Désamorcer la crise de la dette impose aux pays de l'UE une plus grande solidarité, mais les abandons de souveraineté qu'elle suppose ne peuvent se discuter qu'à mots couverts pour ne pas réveiller la suspicion des anti-fédéralistes.
"Nous devons aller vers davantage d'intégration financière, budgétaire et économique. Nous aurons une union économique pour la fin de l'année", a affirmé le président de l'UE, Herman Van Rompuy lors du sommet du G20 au Mexique.
Chargé de préparer un rapport pour le sommet européen des 28 et 29 juin, M. Van Rompuy "est très ambitieux, avec des idées concrètes", a confié à l'AFP un responsable européen.
"Il fonde cette intégration sur une union économique, une union bancaire, une union budgétaire et une union politique", a-t-il souligné.
"La crise a montré la nécessité d'accélérer l'intégration européenne", a affirmé vendredi le chef de la diplomatie allemande Guido Westerwelle. Il s'agit de "renforcer l'Europe pour la rendre plus efficace et capable d'agir", a-t-il plaidé.
Le chef du gouvernement italien Mario Monti, de sensibilité fédéraliste, soutient également cette démarche. "Pour sortir dans de bonnes conditions de cette crise de la zone euro et de l'économie européenne, davantage d'intégration est nécessaire", a-t-il déclaré dans un entretien publié vendredi par plusieurs journaux, dont le Guardian.
"Avec une Europe fédérale, nous n'aurons plus cette discontinuité dans les processus décisionnels", soutient son ministre en charge des Affaire européennes Enzo Moavero.
Mais le fédéralisme est "un concept très sensible dans certains pays", car il signifie céder des pans de souveraineté nationale à des instances supérieures européennes, avertit un responsable européen.
Le Royaume-Uni ne veut pas en entendre parler. La France est pour sa part très réticente à toute perte de sa souveraineté. Les décisions doivent revenir aux chefs d'Etat et de gouvernement européens, soutient Paris.
"En Europe, il y a toujours beaucoup d'enthousiasme à mutualiser les fardeaux mais beaucoup de réserves quand il s'agit de céder de la souveraineté à l'échelle européenne", raille l'entourage de la chancelière Angela Merkel.
Ces réserves sont prises en compte. "Le mot fédéralisme n'est pas utilisé dans le document que présentera Herman Van Rompuy, car il ne faut pas réveiller les vieux démons", a expliqué un responsable européen.
"Le président François Hollande ne veut pas raviver" les plaies ouvertes en France après l'échec du référendum sur la constitution européenne en 2005, a-t-il ajouté.

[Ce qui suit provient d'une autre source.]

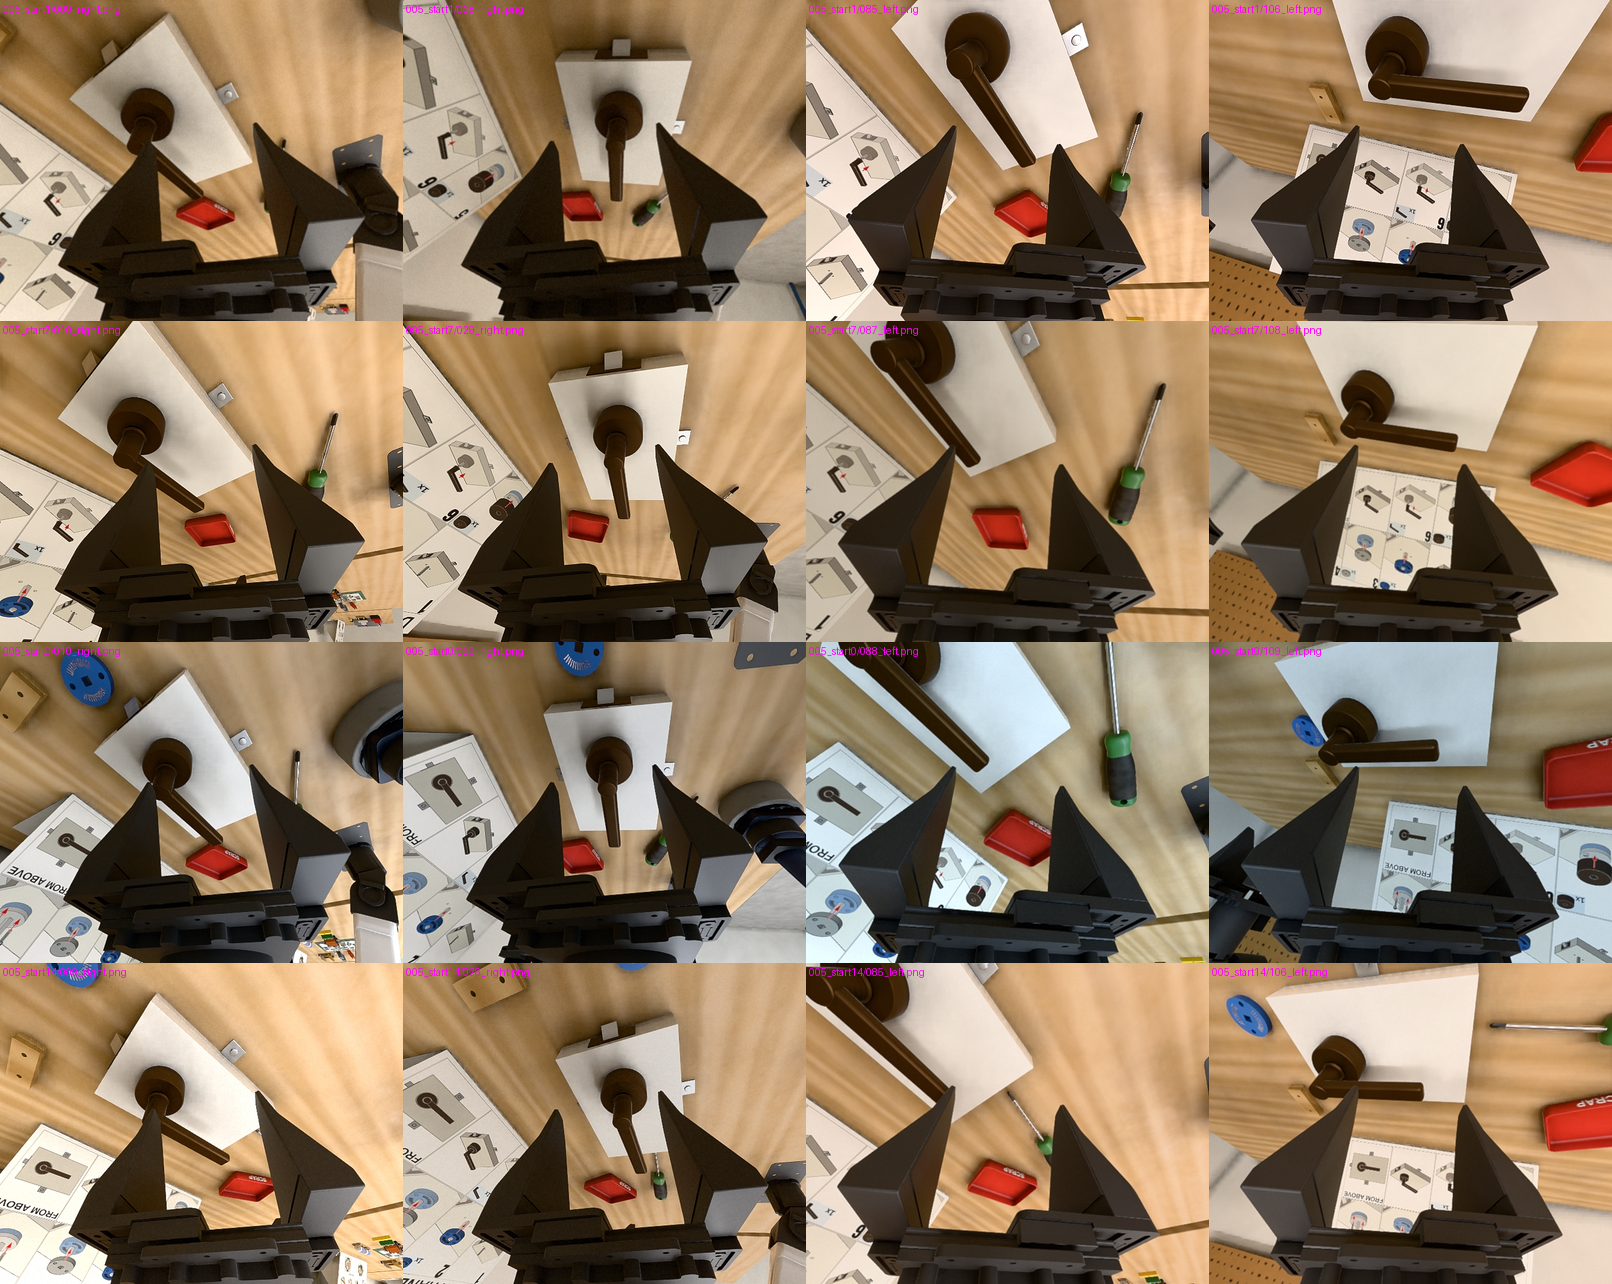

Aux Pays-Bas, où les électeurs avaient également rejeté le projet de constitution européenne, des élections législatives anticipées sont prévue le 12 septembre "et il ne faut pas braquer les débats" sur l'avenir institutionnel de l'UE, a insisté ce responsable européen.
"La construction européenne est une suite de compromis", rappelle-t-il. Elle comporte déjà des éléments de fédéralisme, comme la BCE et la Cour européenne de Justice (CEJ), a-t-il souligné
Le président français François Hollande préconise en effet d'avancer "étape par étape".
Dans un mémoire adressé à Herman Van Rompuy, le président français a recommandé "d'établir une feuille de route pour 10 ans afin de permettre d'examiner les conditions d'intégration, notamment budgétaire, et le cadre institutionnel et politique permettant de parvenir à ces objectifs en assurant la nature démocratique des décisions".
Cette politique des étapes va s'appliquer aux euro-obligations réclamées par Paris. "Une communautarisation des dettes exige nécessairement une plus forte intégration politique, et nécessitera certainement plusieurs années", a expliqué le Premier ministre français Jean-Marc Ayrault à l'hebdomadaire allemand Die Zeit.